Gene Therapy for Alzheimer's Disease Clinical Trial

Alzheimer Disease Clinical Trial

Official title:
A Phase I Study of Ex Vivo Nerve Growth Factor Gene Therapy for Alzheimer's Disease

Clinical Trial Details — Status: Completed

Administrative data
NCT number NCT00017940
Other study ID # IA0029
Secondary ID
Status Completed
Phase Phase 1
First received June 20, 2001
Last updated December 10, 2009
Est. completion date November 2003

Study information
Verified date July 2005
Source National Institute on Aging (NIA)
Contact n/a
Is FDA regulated No
Health authority United States: Food and Drug Administration
Study type Interventional

Clinical Trial Summary

This Phase I clinical trial is the first step in testing gene therapy. This study is called a "Safety/Toxicity" study by the Food and Drug Administration, and primarily aims to determine whether the experimental protocol is safe for humans. It will determine whether the study procedure causes side effects in humans, and may also give us a preliminary sense of whether this will be effective in combating Alzheimer's disease in humans.

Description:

Although the precise pathogenesis of AD is unknown, certain pathological features accompany the disease. These pathological features include the abnormal accumulation of extracellular amyloid, the formation of intraneuronal neurofibrillary tangles, synapse loss, and cellular degeneration. Cellular degeneration occurs in several neuronal populations in the central nervous system. Among the neuronal populations that degenerate in AD, loss of basal forebrain cholinergic neurons is particularly severe. Loss of cholinergic neurons in AD correlates best with severity of dementia, the density of amyloid plaques in the brain, and the amount of synapse. To date, the only FDA-approved therapies for Alzheimer's Disease focus on augmenting the function of degenerating cholinergic neurons.

The present trial will move beyond compensating for cholinergic neuronal degeneration by attempting to 1) protect cholinergic neurons from degeneration, and 2) augment the function of remaining cholinergic neurons by directly elevating choline acetyltransferase (ChAT) function in neurons. These two therapeutic interventions will be brought about by the delivery of human NGF to the brain.

NGF has been shown to prevent both lesion-induced and spontaneous, age-related degeneration of basal forebrain cholinergic neurons. Further, NGF infusions reversed both lesion-induced memory loss and spontaneous, age-related memory loss in rodents. Based on these findings, NGF administration offers significant potential as a neuroprotective strategy in Alzheimer's disease.

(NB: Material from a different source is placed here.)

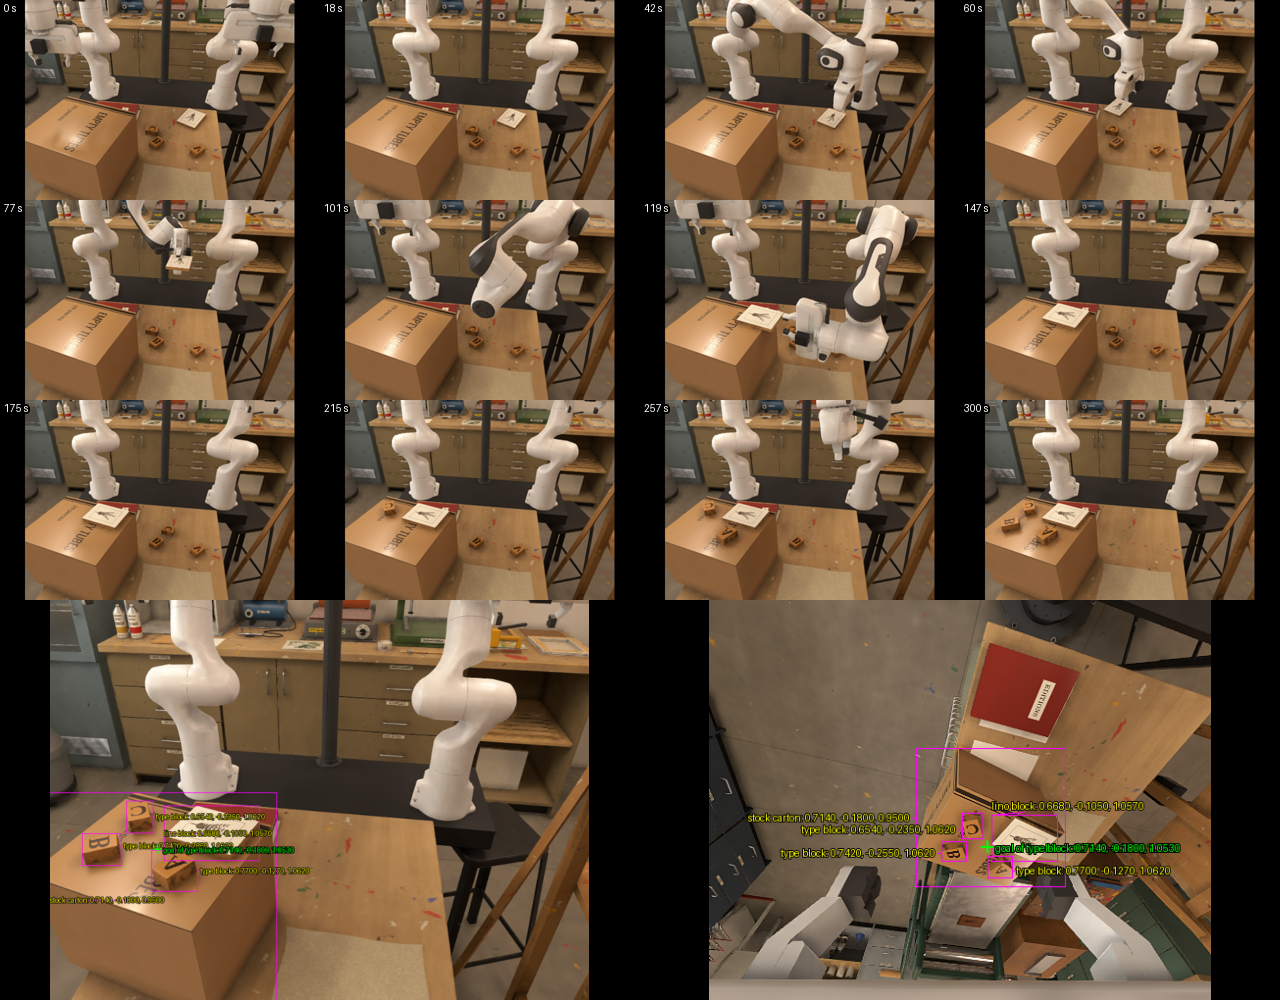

Grafts of primary fibroblasts transduced to express human nerve growth factor have been shown to sustain NGF in vivo gene expression for at least eighteen months in the rodent central nervous system. In addition, these grafts sustain NGF messenger RNA production for at least 14 months in vivo. In primate systems, ex vivo NGF gene therapy has been demonstrated to sustain NGF protein production in the brain in the rhesus money for at least one year.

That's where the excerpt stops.